March 26, 2023

Gabbing Geek

Your online community for all things geeky.

The Good Lord Bird “Mister Fred”

OK, if you somehow thought this mini-series was going to be nothing but respectful to Frederick Douglass and not treat him like, oh, every other notable historic character in this story, you may have been a little naïve.

That said, casting Daveed Diggs as Douglass was a stroke of genius.

See, ol’ John Brown has ideas.  He knows there’s a bounty on his head.  JEB Stuart told him as much, that the governor of Kansas put up a few thousand dollars and President Buchanan tossed in another $250.


Brown then puts a bounty on Buchanan of all the money he has ($2.50), and it’s a good thing this is way too early to do stuff like that or Brown would be getting a call from the Secret Service, have his name put on a list, the whole shebang.  But instead, he can just howl things out like a madman and let Stuart ride off alone rather than go with the seemingly nice young cavalry officer who has a bad premonition of what will happen should Brown and Stuart cross paths again.

Historic foreshadowing much?

It doesn’t much matter.  Brown knows his army needs soldiers and opts to go see the man he calls the King of the…you know what?  I can’t write that last word.  Regardless, Onion gets to go along and meet Frederick Douglass.

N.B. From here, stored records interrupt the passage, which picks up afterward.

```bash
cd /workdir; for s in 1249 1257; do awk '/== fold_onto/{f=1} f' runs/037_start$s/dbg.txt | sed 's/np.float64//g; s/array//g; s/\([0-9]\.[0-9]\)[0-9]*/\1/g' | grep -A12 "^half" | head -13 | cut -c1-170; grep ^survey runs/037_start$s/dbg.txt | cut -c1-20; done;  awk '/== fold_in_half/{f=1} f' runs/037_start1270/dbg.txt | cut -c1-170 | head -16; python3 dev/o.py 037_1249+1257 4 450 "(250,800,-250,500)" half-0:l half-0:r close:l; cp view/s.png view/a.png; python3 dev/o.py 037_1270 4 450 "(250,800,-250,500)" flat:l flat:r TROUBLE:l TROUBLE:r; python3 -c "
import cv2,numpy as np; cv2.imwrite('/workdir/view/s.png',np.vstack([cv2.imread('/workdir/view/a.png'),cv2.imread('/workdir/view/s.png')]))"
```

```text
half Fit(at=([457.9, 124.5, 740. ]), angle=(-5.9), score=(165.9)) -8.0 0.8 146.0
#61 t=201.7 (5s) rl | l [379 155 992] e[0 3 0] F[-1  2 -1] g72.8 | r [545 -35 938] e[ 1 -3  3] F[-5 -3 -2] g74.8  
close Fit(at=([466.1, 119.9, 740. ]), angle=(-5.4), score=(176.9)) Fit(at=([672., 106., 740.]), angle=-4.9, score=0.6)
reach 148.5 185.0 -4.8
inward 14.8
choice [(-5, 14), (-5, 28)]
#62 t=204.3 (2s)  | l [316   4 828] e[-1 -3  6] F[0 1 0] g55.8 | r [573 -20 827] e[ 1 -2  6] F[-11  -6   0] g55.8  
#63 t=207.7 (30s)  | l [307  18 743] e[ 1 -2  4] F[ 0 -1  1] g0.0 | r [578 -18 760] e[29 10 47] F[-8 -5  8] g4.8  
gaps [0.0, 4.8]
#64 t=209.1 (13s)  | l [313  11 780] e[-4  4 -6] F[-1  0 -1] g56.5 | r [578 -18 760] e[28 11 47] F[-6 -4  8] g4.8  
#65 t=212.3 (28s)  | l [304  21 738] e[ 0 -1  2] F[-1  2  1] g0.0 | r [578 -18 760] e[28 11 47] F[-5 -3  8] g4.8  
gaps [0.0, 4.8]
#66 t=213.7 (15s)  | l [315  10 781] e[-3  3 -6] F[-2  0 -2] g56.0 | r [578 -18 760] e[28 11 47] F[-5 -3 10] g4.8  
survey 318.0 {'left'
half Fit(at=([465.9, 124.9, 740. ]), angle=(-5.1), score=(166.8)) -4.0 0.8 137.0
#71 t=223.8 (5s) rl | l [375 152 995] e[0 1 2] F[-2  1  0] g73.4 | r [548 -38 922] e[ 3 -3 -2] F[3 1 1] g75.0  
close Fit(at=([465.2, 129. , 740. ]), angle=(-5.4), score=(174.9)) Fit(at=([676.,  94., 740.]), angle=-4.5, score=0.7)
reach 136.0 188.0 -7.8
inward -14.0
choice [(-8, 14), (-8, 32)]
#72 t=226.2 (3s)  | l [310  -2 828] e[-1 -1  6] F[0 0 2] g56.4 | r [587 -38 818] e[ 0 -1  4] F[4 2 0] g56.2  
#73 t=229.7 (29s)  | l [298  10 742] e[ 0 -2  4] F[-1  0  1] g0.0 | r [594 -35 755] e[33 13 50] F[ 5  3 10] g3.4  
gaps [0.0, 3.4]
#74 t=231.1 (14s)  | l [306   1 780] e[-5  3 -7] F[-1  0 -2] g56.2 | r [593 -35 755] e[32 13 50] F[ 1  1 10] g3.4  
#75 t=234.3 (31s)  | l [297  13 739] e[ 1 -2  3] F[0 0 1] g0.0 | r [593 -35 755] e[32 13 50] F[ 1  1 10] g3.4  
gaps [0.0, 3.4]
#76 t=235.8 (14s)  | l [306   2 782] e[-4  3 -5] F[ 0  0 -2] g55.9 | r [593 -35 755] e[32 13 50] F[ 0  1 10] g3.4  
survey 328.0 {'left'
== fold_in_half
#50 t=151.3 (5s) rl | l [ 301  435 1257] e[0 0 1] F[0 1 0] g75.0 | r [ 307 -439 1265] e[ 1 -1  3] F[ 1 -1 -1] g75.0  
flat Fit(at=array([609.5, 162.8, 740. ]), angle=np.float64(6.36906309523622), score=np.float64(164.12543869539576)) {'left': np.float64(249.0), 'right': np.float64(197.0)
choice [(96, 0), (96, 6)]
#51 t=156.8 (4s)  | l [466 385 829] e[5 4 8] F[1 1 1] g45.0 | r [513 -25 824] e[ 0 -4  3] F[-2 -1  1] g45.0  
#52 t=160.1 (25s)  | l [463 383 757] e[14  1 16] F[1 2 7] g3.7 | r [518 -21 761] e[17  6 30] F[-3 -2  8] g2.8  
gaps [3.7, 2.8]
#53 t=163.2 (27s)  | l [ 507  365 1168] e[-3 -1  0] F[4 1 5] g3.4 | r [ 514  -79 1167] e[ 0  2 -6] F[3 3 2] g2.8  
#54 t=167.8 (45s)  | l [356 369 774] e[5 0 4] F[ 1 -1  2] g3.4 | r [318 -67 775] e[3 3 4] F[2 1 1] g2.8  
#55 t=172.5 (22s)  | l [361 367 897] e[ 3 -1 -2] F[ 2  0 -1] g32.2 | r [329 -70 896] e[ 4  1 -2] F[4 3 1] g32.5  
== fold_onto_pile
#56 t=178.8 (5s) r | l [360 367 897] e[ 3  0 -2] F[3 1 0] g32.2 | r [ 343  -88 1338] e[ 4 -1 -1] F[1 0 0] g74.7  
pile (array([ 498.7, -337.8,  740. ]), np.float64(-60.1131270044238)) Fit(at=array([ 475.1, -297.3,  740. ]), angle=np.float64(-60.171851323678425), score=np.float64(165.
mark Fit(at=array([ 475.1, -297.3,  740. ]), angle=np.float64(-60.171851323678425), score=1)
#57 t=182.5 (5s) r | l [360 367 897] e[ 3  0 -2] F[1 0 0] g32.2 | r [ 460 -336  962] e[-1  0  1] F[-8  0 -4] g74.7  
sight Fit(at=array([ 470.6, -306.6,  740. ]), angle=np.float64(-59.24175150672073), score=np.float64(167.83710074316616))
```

Douglass, fresh off giving his famous Fourth of July speech, sure is a magnetic speaker, and ol’ John Brown is welcome to stay at Douglass’s large house so long as Brown stops pulling pistols whenever the fireworks go off.  Now, the historic Frederick Douglass did have two wives.  The first one was black, and the second one was white.  He did not have them at the same time.  He married the white woman after the death of his first wife.

On this show, he’s married to both of them at the same time, they both seem aware of it with varying degrees of minding the situation, and that still doesn’t stop Douglass from plying Onion, a recovering alcoholic by now, with more booze for what was probably nefarious purposes.

Or, you know, Onion can stay with that crazy ol’ John Brown, passed out on the couch in a sitting room.

Now, Douglass and Brown do both believe in abolition, but the key thing here is, well, how do they want go about it?  Brown wants an army of African Americans to fight back with.  Douglass isn’t inclined to go that route.  He’s more a politician than a soldier, and it does appear that there will not be any agreement made between those two as a result.  Still, we see this through Onion’s eyes.  Onion, seeing a big city for the first time (Rochester, New York) may not see as much as the audience does in some respects, but he sees a hell of a lot more than Brown, Douglass, or any of the others, and that seems to be a lot of people with a lot to say fighting for a noble cause and making only questionable progress, if any.

That feels like a metaphor of some kind, now that I think about it.

But as much as I found this Douglass a fascinating character in his own right, this is still Onion telling the story of ol’ John Brown.  And there ain’t much that will distract away from ol’ John Brown.